Here's another problem that is equivalent to this one (see http://www.cs.huji.ac.il/~nati/PAPERS/gotsman_equivalence.pdf):
Consider a 2-coloring of the vertices of the n-dimensional hypercube. We say that it has a monochromatic k-star if there exists a vertex that is colored by the same color as at least k of its neighbors. Since the Hypercube is bipartite we can have a coloring without even a monochromatic 1-star -- this coloring will be exactly balanced (i.e. exactly half of the vertices get each color). What about non-balanced colorings? Define s(n) to be the largest number so that every non-balanced coloring of the n-dimensional hypercube contains a monochromatic s(n)-star. It turns out that s(n) is equal to the minimum possible sensitivity of a Boolean function of degree exactly n. [The basic idea is to look at the product of the coloring (viewed as {-1,1}) with the parity function on the n bits. The non-balancedness translates to full degree and the k-star translates to sensitivity k.]

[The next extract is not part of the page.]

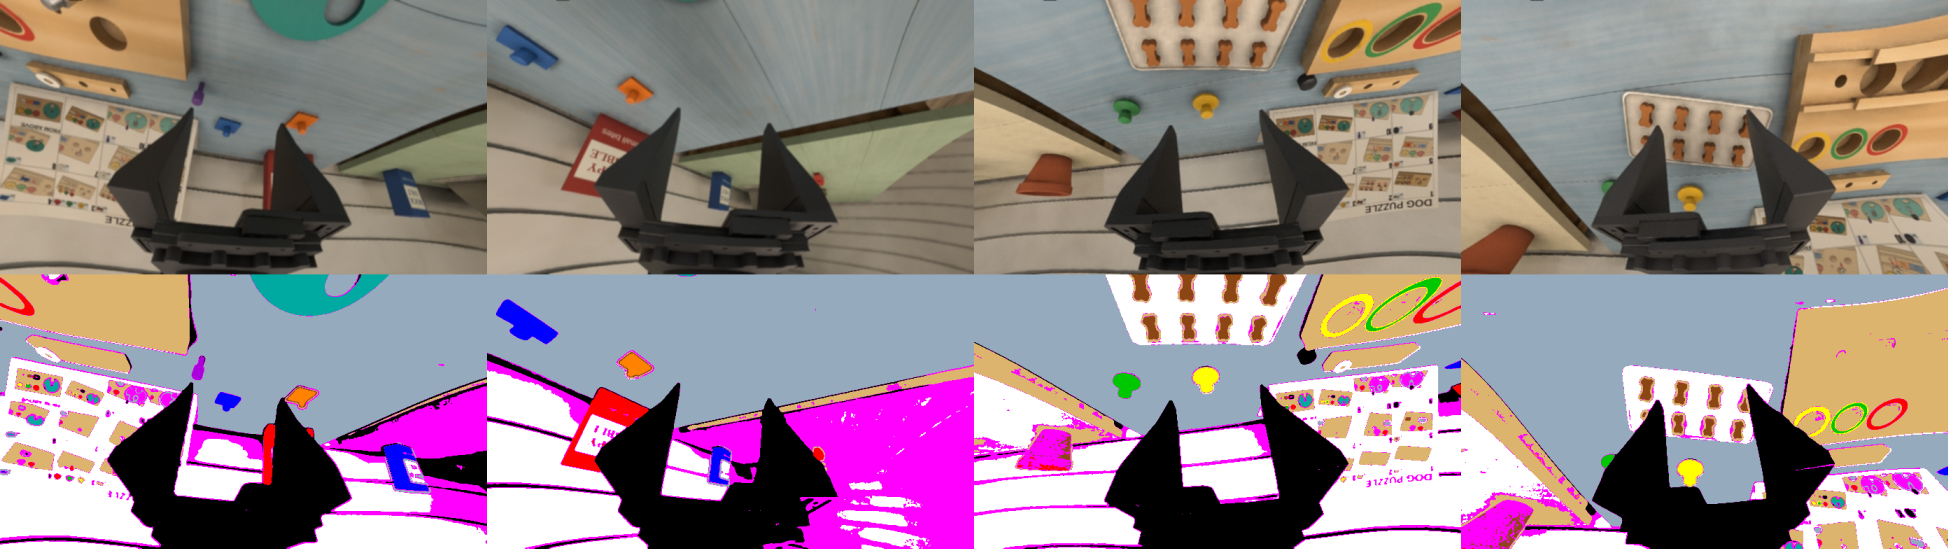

A related problem defines r(n) to be the largest number so that every non-balanced coloring of the n-dimensional hypercube contains a r(n)-star of the majority color. This was studied by Chung, Furedi, Graham, and Seymour in 1988 (see http://www.math.ucsd.edu/~sbutler/ron/88_06_induced_cube.pdf ) who give essentially the same bounds as known for s(n). Thus it is known that log n <= r(n) <= s(n) <= sqrt(n), and the conjecture is that both are at least n^a for some a>0.